I read a bit of Louis Armstrong’s autobiography to
the kids the other day, the part where he gets arrested at 12 years old for
shooting blanks from a gun and goes to the Colored Waifs home. They told him,
“You’re a bad boy running around with bad kids” and locked him up in that
reform school. There a music teacher, Mr. Peter Davis, took notice of him and
moved him up from first triangle to cornet and leader of the boys band and his
destiny began to unroll in front of him. Given a tool to express everything
inside of him— which, in turns out, was a lot of soul and freedom and humor and
joyful abandon—that “bad boy” spread more light and happiness around the world
than just about any other major figure in the 20th century!
Being a teacher, I know a lot about bad boys (I was
one— and still am!) and girls (two daughters, a mischievous granddaughter and
the thousand plus kids I’ve taught). I know that certain behaviors can make my
life in the classroom miserable and affect other kids as well who want to get
on with the business of learning. And thus, you can’t excuse it.

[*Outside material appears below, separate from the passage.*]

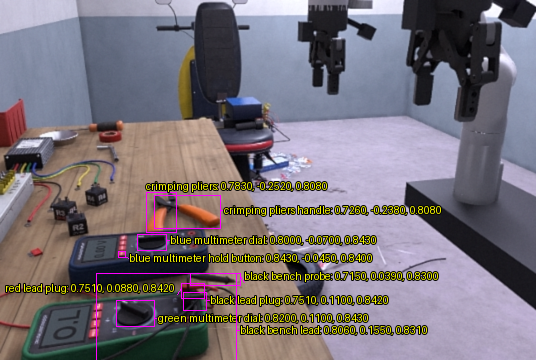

Punishment or threats or rewards or kicking kids
out to another poor teacher in another school can help stabilize the situation
and all may be sometimes necessary. But it will never solve the problem. At the
root of bad behavior is a kid who feels disconnected— from his surroundings,
from his classmates, from him or herself. Hundreds of ways to feel
disconnected, but only one solution— connection. Whether its working on
integrating the body or harmonizing the nervous system or quieting the mind or
feeling useful to and valued by at least one other person, the
challenge is to identify the source and work on healing. I’m sure kids are
exhausted by even good-hearted teachers constantly calling their name or taking
them to task, but they get stuck in patterns where they work against their own
best interests and need help to find their way out.
At our school, we have a Student Support Team when
kids whose behavior cries “Help!” calls for a meeting with the parents. But
instead of the scolding we might come to expect by the dreaded call from the
school, the format begins and ends with mutual love and concern. It starts with
a child’s strengths and there hasn’t been a child yet who doesn’t have an
impressive list when you sit down and look at it. Then come concerns, strategies
for remediation, outside help possibilities, timelines and such. But at the
end, it comes back to talking to a kid like this:
“We had such a wonderful time talking about you and
your strengths. And we’re all a little worried because you keep doing things
that make it hard for us to see those strengths and hard for you to grow them
yet stronger. We don’t want to change you. We don’t want to fix you. We don’t
want to make you into our notion of the perfect student. We want to help you get through the obstacles that
keep others from seeing your great talents and character and keep you
from seeing them yourself. We want to find out how to help those talents
blossom and how to help you get through those obstacles.”
This is not New Age babble. It’s the beginning of
the only thing that really works, showing a child you value her in spite of the
way she is driving you crazy! That you want more of her and that behavior
is giving less. That she can’t show all of her great thoughts and ideas
and feelings without doing the work of learning how to read and write, how to
play music and dance, how to express herself through art or drama or teamwork
on a sports team.
Think about it. For every sigh and scold, add a
smile and affirmation. There’s no greater sight in the world than a child
perpetually scolded suddenly being praised for something he or she did worthy
of praise. The smile that emerges on their face as you bless them is a power
greater than a thousand suns.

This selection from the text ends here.